Prof. Dr. Murat Ali KARAVELİOĞLU
Türk kültür ve edebiyatının en yüksek seviyede gelişme gösterdiği Balkan coğrafyası, gelişen bu kültür ve edebiyat birikiminin, her biri birer mahfel olarak öne çıktığı şehirlerle her zaman dikkatleri çeken bir geniş muhit olagelmiştir. Osmanlı dönemi Türk edebiyatının, gerek kelime kadrosu, gerek tasvirleri ve gerek edebiyat muhitleriyle öne çıkan Prizren, Priştine, Vardar Yenicesi, Üsküp, Filibe, Sofya, Köstendil, Köstence, Belgrad, Saraybosna gibi şehirleri, bunlar içinde en bilinenleridir. Osmanlı kaynakları göz önüne alınarak bugünkü Makedonya sınırları içinde yer alan şehirlerin tespiti ve özellikleri hakkında daha önce bir çalışma yapılmıştı. Öte yandan Âşık Çelebi’nin ünlü Meşâirü’ş-şuara adlı şairler tezkiresinde, Balkan şehirlerinin çeşitli yönleriyle nasıl yer aldığına dair bir başka çalışma da dikkat çekicidir. Ne var ki bunlardan ilki sadece belli bir bölgenin şehirlerini ele alırken ikincisi yalnızca bir şuara tezkiresine dayanmaktadır.
Şehirler, bir medeniyeti tüm yönleriyle aksettiren yerleşim birimleridir. Başta edebiyat olmak üzere musiki ve diğer tüm güzel sanat kollarının geliştiği ve en güzel örneklerini verdiği yerleşim birimleri şehirlerdir. 14. yüzyılın henüz ortalarından itibaren Türk hâkimiyetine geçmeye başlayan Rumeli toprakları, 15. yüzyıldan itibaren kültürel ve sosyal hayatın yükseldiği, 16. yüzyılda ise İmparatorluğun her köşesinde olduğu gibi zirveye eriştiği yerlerdir. Bilhassa Priştine, Prizren, İpek gibi bugünkü Kosova’nın tarihi şehirleri, şuara tezkirelerinde tasvirlerine yer verilen şehirlerin başında gelir. Kosova’nın bu tarihi şehirleri, Yahya Kemal’in, Üsküp için Bursa’nın devamı demesi gibi bütün bir Müslüman Türk medeniyetinin Avrupa içlerindeki uzantıları; hatta belki de en yoğun kültürel ve edebi atmosferin teneffüs edildiği yerleridir.

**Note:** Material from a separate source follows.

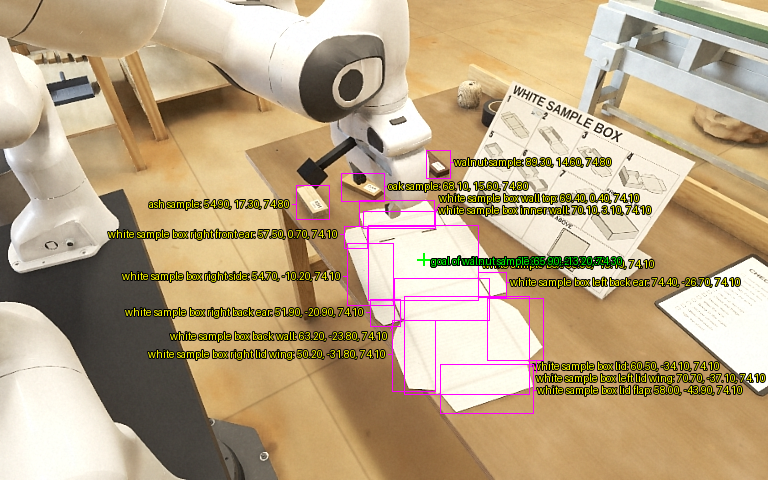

16-18. asırlar arasında yazılmış Türkçe şuara tezkireleri, başka bazı biyografik kaynaklar ve seyahatnamelerle birlikte okunduğunda Türk kültür ve edebiyatı açısından zengin ve köklü maziye sahip belli başlı Kosova şehirlerinin izi meydana çıkar; klasik Türk şiirinin asırlar boyunca bu şehirlerde gösterdiği gelişme izlenir.

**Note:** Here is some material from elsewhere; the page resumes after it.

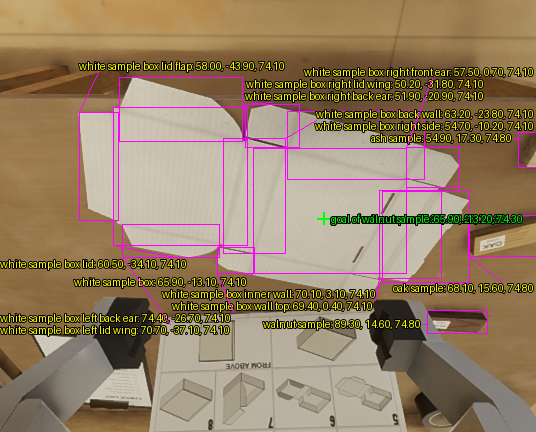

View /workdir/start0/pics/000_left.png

Şuara tezkirelerinin, tarihi biyografi metinlerimiz olarak yalnızca hayat hikâyeleri öğrenmek için değil aynı zamanda insan psikolojisi, cemiyet yapısı, ekonomi, devlet ve askerlik teşkilatlanması, şehircilik ve şehir tarihi, coğrafya ve tarih bilim alanlarının geniş çerçevesinde değerlendirilmesi şarttır. Bugünü Kosova’nın kültür şehirlerini, biyografik kaynaklarda ve şuara tezkirelerinde bu perspektif ve anlayışla izlemenin, şehir tarihçiliği açısından da kıymetli olacağı kanaatindeyiz.